Escribo estas líneas durante la jornada electoral del domingo 28 de mayo. He recorrido esta mañana algunas calles de la localidad donde habito actualmente y he contemplado, no sin inquietud, la saña con que supuestos demócratas, progresistas y gente así han pintarrajeado y destrozado carteles propagandísticos del “enemigo”. Saña, no otra cosa. Entiendo la pequeña gamberrada de pintar bigotes o poner subtítulos a un cartel electoral, del estilo “Que te vote Txapote”, “Fascista”, “Ladrón” y paridas parecidas. No lo justifico, claro está, pero lo entiendo porque somos así, estamos casi siempre muy convencidos de nuestra rectitud moral en lo que concierne al óptimo argumento sobre lo público y al mismo tiempo sentimos la atávica pulsión de ridiculizar y desacreditar al oponente, aunque la acción en sí no sea legítima: la emoción por encima de los propios principios, por supuesto por encima de la ley. No está bien pero bueno, tampoco tiene tanta importancia. No me refiero a la irrelevancia vandálica del zascandil urbano politizado sino al odio prácticamente homicida que algunos han aplicado durante la campaña contra quienes consideran sus enemigos. Homicida, cierto. Odio homicida porque si pudiesen, si se supieran anónimos e impunes en la fechoría, matarían a quienes discrepan. Y eso ya no encaja en los ámbitos de lo natural sino en los síntomas de la psicopatía. Otro ejemplo, puede que más descorazonador: una señora asomada a una ventana, chillando como una loca porque afiliados de Vox han puesto un cartel electoral en una farola frente a su domicilio, quejándose la buena mujer, “mis hijos no tienen por qué ver la foto de un fascista cuando se asomen a la calle”; al final llama a la policía y la guardia urbana le dice que se peine y la señora grita más todavía: “Estamos peor que en el franquismo”.
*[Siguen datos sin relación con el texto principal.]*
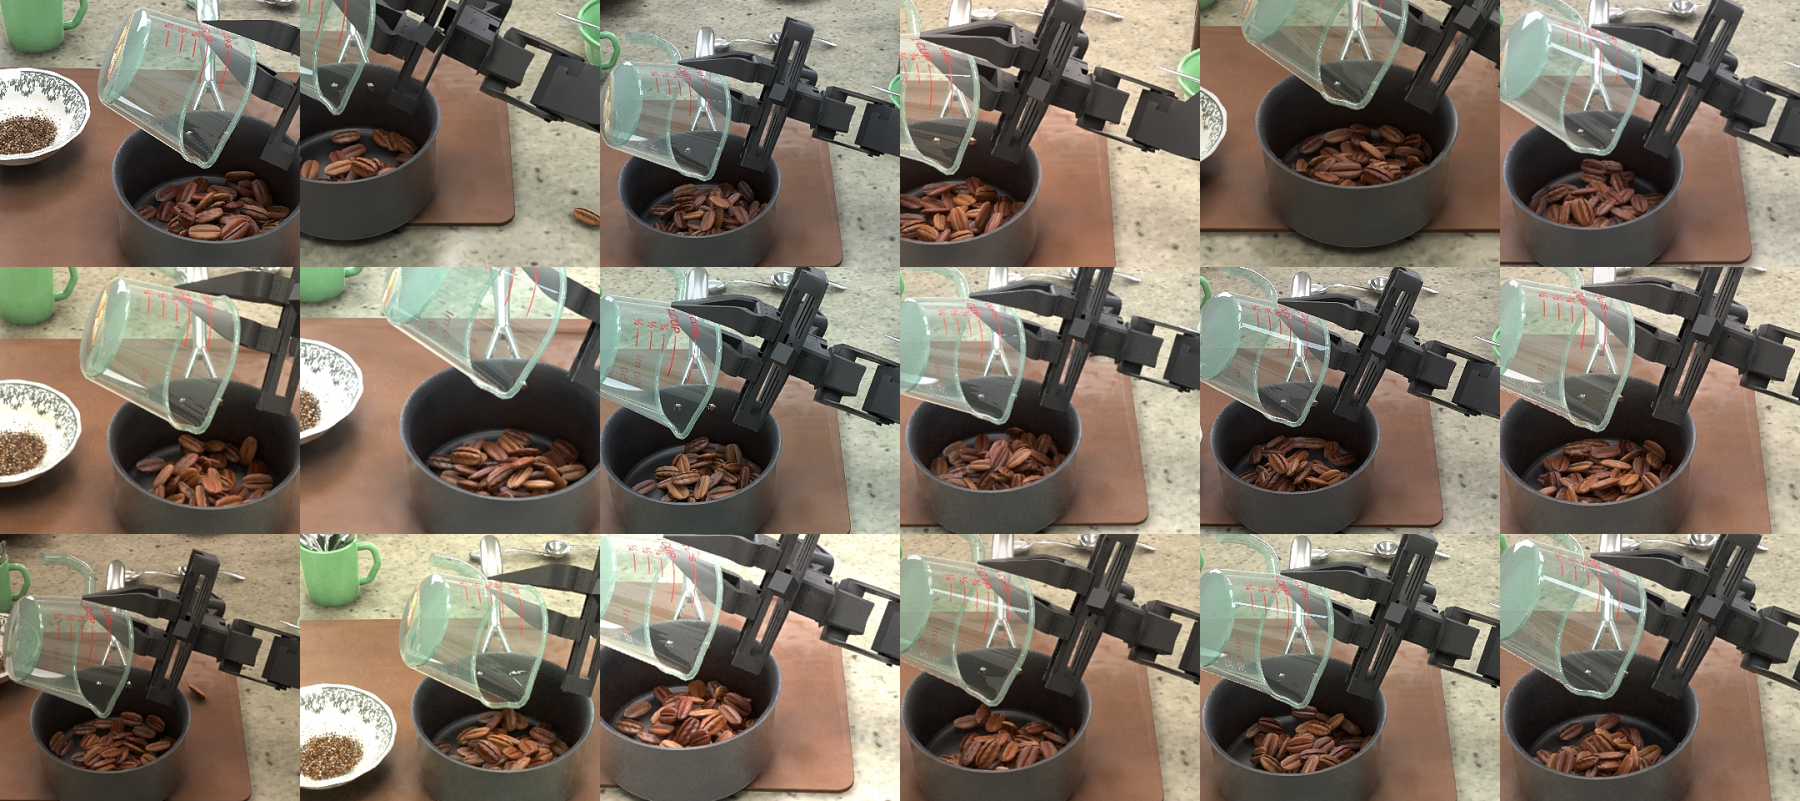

¿Quién ha tramado y organizado esta feria? ¿Quién se ha empeñado en convertir a cada español en un activista fratricida, convencido de que las urnas y los números de un porcentaje dan derecho a borrar del mapa a quienes molestan? La democracia es todo lo contrario desde mi punto de vista y, espero, desde la perspectiva de cualquier persona que toma el sol y sabe cómo se llama: no es tanto el derecho de las mayorías a gobernar como el derecho de las minorías a seguir siendo, y seguir siendo intactas, sin que la razón mayoritaria las avasalle. Las mayorías que no se imponen a sí mismas y como primera obligación la integridad ideológica, jurídica y cultural de la minoría, serán mayoría en efecto pero también son dictadura. No me aparto de esa idea: las dictaduras no son el gobierno de unos pocos en contra de todos los demás sino el abuso contra lo minoritario, su exterminio político y condena a desaparecer de la vida civil. Y esa es la tendencia que se corresponde hoy con lo cotidiano: el derecho de una mujer alterada a llamar a la policía porque frente a su domicilio alguien ha tenido la osadía de colocar una propaganda política que no le gusta. El corazón tiene razones que la razón no entiende, dice el aserto y es verdad. Lo malo de estos tiempos de infamia en que nos ha tocado vivir es que ese corazón destila un odio funerario que la razón entiende perfectamente. Encima, para degradar el panorama hasta lo intratable, nunca faltará el político —la política, claro, estaba faltando aquí la política—, nunca faltarán el político y la política que argumenten con fruición y vehemencia todas esas razones que ni el corazón ni la razón ni el hígado entienden pero que cuadran perfectamente con el fondo mortal de su discurso. De ahí al manicomio autogestionado, dos crisis de identidad, media de pánico y cuatro pastillas. Sí, no cabe duda: bien venidos a los tiempos del odio.